Mahmoud Khalil, laureato alla Columbia University e attivista, ha dichiarato che l’amministrazione Trump “ha scelto la persona sbagliata” da prendere di mira nella repressione degli studenti manifestanti, dopo essere stato rilasciato su cauzione dopo oltre tre mesi di detenzione.
Venerdì un giudice federale ha stabilito che il palestinese non rappresenta un rischio di fuga né una minaccia per la sua comunità e può essere rilasciato, mentre prosegue la procedura di immigrazione.
Il signor Khalil è stato una voce di spicco nelle proteste pro-palestinesi in Colombia lo scorso anno e il suo arresto, avvenuto l’8 marzo, ha scatenato manifestazioni a New York e Washington DC. Il governo ha sostenuto che il suo attivismo ostacola la politica estera degli Stati Uniti e ha chiesto la sua espulsione.
Parlando con i giornalisti prima di partire dalla Louisiana, dove era detenuto, per New York, ha detto di essere impaziente di rivedere sua moglie e suo figlio, nato durante i 104 giorni di detenzione.
“L’unico momento in cui ho trascorso con mio figlio è stato il limite massimo di un’ora che il governo ci aveva imposto”, ha affermato. “Questo significa che ora posso abbracciare lui e mia moglie Noor senza guardare l’orologio.”
Ha anche criticato l’amministrazione Trump per averlo preso di mira per aver protestato contro le azioni militari di Israele a Gaza: “Non esiste la persona giusta che dovrebbe essere arrestata per aver effettivamente protestato contro un genocidio”. Non ha menzionato specificamente Israele, che nega categoricamente le accuse di genocidio a Gaza, né il popolo ebraico.
In una dichiarazione, la portavoce della Casa Bianca Abigail Jackson ha accusato il signor Khalil di essere coinvolto in “frode e falsa dichiarazione” e di “condotta lesiva degli interessi della politica estera americana”. La Casa Bianca sostiene che il giudice Michael Farbiarz non aveva giurisdizione per ordinare il rilascio del signor Khalil.
“Ci aspettiamo di essere scagionati in appello e non vediamo l’ora di espellere Khalil dagli Stati Uniti”, ha affermato la signora Jackson.
Il signor Khalil, residente permanente, si è laureato alla Columbia mentre era in detenzione. Sua moglie ha preso il suo posto durante la cerimonia e ha ritirato il diploma a suo nome.
Il Segretario di Stato Marco Rubio ha invocato una parte raramente utilizzata dell’Immigration and Nationality Act per sostenere che la presenza del signor Khalil negli Stati Uniti potrebbe comportare “potenziali gravi conseguenze negative per la politica estera”.
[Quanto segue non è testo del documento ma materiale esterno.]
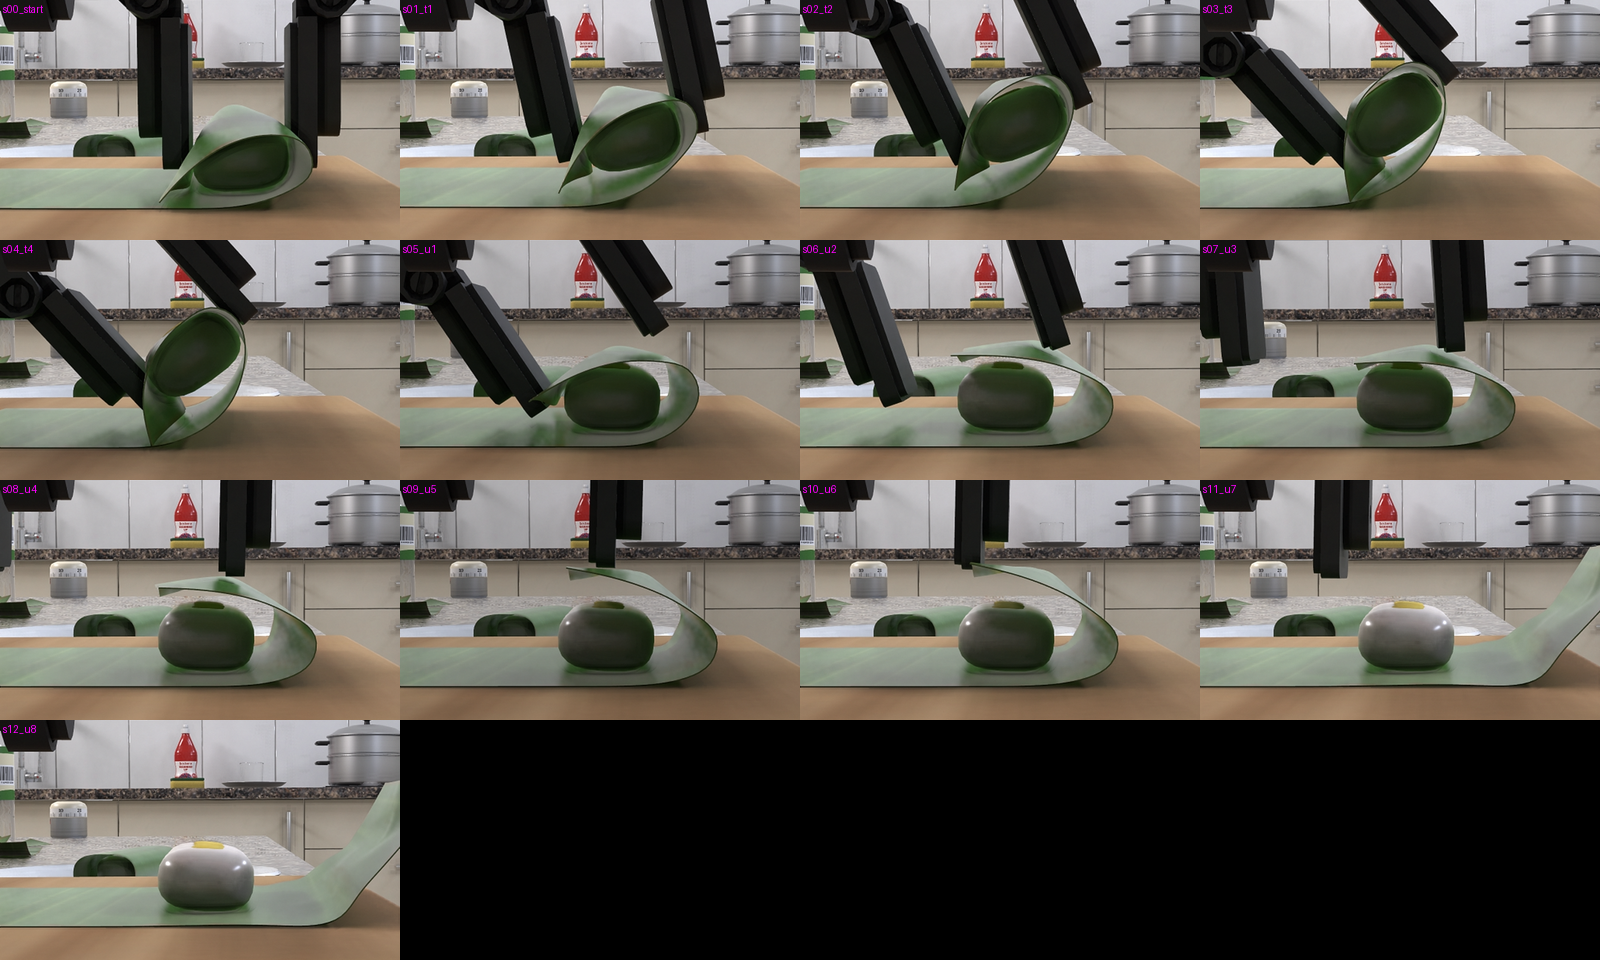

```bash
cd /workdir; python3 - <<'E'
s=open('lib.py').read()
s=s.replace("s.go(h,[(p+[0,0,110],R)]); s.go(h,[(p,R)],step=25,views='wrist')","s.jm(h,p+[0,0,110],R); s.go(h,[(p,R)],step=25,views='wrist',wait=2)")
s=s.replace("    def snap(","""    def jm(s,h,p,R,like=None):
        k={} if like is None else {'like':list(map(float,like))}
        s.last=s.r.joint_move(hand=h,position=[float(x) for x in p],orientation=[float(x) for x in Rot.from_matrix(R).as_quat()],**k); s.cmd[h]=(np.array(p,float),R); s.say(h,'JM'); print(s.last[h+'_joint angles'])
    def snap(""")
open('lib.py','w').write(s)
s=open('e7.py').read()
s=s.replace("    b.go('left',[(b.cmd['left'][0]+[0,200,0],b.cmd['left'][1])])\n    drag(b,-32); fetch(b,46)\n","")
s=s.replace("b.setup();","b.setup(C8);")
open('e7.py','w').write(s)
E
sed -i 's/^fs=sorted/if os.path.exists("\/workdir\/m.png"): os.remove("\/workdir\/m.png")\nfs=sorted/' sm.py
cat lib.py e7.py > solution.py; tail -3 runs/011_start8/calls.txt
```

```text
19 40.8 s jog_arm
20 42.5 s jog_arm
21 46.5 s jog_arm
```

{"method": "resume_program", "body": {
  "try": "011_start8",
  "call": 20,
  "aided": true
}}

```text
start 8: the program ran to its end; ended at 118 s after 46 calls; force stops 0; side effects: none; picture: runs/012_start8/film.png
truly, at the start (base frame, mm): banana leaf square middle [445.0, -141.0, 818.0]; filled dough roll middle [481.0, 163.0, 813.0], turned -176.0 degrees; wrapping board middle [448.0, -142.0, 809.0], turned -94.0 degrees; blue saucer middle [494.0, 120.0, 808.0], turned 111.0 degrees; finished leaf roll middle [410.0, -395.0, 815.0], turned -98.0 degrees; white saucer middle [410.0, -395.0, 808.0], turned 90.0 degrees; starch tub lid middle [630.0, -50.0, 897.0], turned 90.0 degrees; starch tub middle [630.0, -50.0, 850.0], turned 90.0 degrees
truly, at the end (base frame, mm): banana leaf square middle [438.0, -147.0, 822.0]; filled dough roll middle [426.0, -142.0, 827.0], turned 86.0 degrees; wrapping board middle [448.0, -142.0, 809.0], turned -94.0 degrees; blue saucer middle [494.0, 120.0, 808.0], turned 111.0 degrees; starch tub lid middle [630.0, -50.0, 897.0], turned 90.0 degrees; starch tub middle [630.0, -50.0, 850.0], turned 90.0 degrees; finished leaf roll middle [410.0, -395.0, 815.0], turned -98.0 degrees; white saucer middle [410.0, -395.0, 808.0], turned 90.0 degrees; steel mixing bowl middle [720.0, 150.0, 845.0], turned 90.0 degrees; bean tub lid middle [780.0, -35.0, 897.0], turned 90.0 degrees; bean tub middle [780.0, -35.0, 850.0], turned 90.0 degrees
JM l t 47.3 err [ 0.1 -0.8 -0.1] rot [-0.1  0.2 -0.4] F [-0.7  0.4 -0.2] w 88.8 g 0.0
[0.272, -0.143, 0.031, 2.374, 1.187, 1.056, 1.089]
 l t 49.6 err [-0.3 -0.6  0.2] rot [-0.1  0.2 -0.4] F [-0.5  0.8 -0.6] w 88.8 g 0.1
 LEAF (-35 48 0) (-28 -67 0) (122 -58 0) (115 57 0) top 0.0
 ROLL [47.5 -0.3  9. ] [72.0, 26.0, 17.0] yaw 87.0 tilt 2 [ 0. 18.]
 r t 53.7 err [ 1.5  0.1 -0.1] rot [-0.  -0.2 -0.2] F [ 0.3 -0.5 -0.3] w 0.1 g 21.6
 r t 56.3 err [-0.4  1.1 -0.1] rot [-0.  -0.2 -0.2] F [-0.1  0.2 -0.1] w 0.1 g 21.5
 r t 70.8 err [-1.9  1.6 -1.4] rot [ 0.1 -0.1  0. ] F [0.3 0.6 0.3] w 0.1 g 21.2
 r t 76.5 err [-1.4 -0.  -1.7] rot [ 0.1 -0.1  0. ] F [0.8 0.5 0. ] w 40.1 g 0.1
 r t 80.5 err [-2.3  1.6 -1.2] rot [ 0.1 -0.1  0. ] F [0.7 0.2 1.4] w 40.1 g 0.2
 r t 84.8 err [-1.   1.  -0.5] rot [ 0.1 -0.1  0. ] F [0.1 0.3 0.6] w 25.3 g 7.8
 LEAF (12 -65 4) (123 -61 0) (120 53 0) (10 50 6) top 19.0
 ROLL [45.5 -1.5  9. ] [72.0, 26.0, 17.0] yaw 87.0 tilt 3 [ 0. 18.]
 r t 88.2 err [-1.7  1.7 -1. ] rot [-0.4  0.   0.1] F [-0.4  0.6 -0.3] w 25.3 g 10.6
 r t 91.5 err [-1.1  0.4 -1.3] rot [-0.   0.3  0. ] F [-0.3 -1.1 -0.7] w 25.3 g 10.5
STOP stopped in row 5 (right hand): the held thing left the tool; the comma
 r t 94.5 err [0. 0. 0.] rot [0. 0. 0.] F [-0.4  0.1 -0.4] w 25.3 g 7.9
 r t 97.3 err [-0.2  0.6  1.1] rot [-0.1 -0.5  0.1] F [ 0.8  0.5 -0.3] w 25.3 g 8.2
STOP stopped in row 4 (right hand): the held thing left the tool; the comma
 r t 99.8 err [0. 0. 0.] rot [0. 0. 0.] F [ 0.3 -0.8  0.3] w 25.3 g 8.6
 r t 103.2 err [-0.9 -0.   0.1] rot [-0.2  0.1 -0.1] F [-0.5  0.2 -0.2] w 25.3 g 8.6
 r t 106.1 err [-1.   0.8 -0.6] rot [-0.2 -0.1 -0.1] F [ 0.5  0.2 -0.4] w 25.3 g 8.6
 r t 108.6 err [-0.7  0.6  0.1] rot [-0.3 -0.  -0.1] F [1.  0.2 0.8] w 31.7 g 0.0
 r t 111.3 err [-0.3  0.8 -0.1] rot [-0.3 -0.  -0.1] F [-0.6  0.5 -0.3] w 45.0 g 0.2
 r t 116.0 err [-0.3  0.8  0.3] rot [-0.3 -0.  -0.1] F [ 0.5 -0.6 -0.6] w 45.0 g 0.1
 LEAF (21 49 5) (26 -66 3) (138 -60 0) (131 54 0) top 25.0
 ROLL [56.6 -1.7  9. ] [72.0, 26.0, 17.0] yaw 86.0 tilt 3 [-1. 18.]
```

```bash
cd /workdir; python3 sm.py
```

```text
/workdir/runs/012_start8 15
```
La scorsa settimana, il giudice Farbiarz ha stabilito che la giustificazione addotta da Rubio per la detenzione del signor Khalil era probabilmente incostituzionale e ha affermato che il governo degli Stati Uniti non poteva trattenere o deportare il trentenne residente legale negli Stati Uniti in base a tale ragionamento.
Gli avvocati dell’amministrazione Trump hanno poi affermato che il signor Khalil era detenuto per un’accusa diversa, in quanto non aveva fornito informazioni quando aveva presentato domanda di residenza permanente legale nel 2024.